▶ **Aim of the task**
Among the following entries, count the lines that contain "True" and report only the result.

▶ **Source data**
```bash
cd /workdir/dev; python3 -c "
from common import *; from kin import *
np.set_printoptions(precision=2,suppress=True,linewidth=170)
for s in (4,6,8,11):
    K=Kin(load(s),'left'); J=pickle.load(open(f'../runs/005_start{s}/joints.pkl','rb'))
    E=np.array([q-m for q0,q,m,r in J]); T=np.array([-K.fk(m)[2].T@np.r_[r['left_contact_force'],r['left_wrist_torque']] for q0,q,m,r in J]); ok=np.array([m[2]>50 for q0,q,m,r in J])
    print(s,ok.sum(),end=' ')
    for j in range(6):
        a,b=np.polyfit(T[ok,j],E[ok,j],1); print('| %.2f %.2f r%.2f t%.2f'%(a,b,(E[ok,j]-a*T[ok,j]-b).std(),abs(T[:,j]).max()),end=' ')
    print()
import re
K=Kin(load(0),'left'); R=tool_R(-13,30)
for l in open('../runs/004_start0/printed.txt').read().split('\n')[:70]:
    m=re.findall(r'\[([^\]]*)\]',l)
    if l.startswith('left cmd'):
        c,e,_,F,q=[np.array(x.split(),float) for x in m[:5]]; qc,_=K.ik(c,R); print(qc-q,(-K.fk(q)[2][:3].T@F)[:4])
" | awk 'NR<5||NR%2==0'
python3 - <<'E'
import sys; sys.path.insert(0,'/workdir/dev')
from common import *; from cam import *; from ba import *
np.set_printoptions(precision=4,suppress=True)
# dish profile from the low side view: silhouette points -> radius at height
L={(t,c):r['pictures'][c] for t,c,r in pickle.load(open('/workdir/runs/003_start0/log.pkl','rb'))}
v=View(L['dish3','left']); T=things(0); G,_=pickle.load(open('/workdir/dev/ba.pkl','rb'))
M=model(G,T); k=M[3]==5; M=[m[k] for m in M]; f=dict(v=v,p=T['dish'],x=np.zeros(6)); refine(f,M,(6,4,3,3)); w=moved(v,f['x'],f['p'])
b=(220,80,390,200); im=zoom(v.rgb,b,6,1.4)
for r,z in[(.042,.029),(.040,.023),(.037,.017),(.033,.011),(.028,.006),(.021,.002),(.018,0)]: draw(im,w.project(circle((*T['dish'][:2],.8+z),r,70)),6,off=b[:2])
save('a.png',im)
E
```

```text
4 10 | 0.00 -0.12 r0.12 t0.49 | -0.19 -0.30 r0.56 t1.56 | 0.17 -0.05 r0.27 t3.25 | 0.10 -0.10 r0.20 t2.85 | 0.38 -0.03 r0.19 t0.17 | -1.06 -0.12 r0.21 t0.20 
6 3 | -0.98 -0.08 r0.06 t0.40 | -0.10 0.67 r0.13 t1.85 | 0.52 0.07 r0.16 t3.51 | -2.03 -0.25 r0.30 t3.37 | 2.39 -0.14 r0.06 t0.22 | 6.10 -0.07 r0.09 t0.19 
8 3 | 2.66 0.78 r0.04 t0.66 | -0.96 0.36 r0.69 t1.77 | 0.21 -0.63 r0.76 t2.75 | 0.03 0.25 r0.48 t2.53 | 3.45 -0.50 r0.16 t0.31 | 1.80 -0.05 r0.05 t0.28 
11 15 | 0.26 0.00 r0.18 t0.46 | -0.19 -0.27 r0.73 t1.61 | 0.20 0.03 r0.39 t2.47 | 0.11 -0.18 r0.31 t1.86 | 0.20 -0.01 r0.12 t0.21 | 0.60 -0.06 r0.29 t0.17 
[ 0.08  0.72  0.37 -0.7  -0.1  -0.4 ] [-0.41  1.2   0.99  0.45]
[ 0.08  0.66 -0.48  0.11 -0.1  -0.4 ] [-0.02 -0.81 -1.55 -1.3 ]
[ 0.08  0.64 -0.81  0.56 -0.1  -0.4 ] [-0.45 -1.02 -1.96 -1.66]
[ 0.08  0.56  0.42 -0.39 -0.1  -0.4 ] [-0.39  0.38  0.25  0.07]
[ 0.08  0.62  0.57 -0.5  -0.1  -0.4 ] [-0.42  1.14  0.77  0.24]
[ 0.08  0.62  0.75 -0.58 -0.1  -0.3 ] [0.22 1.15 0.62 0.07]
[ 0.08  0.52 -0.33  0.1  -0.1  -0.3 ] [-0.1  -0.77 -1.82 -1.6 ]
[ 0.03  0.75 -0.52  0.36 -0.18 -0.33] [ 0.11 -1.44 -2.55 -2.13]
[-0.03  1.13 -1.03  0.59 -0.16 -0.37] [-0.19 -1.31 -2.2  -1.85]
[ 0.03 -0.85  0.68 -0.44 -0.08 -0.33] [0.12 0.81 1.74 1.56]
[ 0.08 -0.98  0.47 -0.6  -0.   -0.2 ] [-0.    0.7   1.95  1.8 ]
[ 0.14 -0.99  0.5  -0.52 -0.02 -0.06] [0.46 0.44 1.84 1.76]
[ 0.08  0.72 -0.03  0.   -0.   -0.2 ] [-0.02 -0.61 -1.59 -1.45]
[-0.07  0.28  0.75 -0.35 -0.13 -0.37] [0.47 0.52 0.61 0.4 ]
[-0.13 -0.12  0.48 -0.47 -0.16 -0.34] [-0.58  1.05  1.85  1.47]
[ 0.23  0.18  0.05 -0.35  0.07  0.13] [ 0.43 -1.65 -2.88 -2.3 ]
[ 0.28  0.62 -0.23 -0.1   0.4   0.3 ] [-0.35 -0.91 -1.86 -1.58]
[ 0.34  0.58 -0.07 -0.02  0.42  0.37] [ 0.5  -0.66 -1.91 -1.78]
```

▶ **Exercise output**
2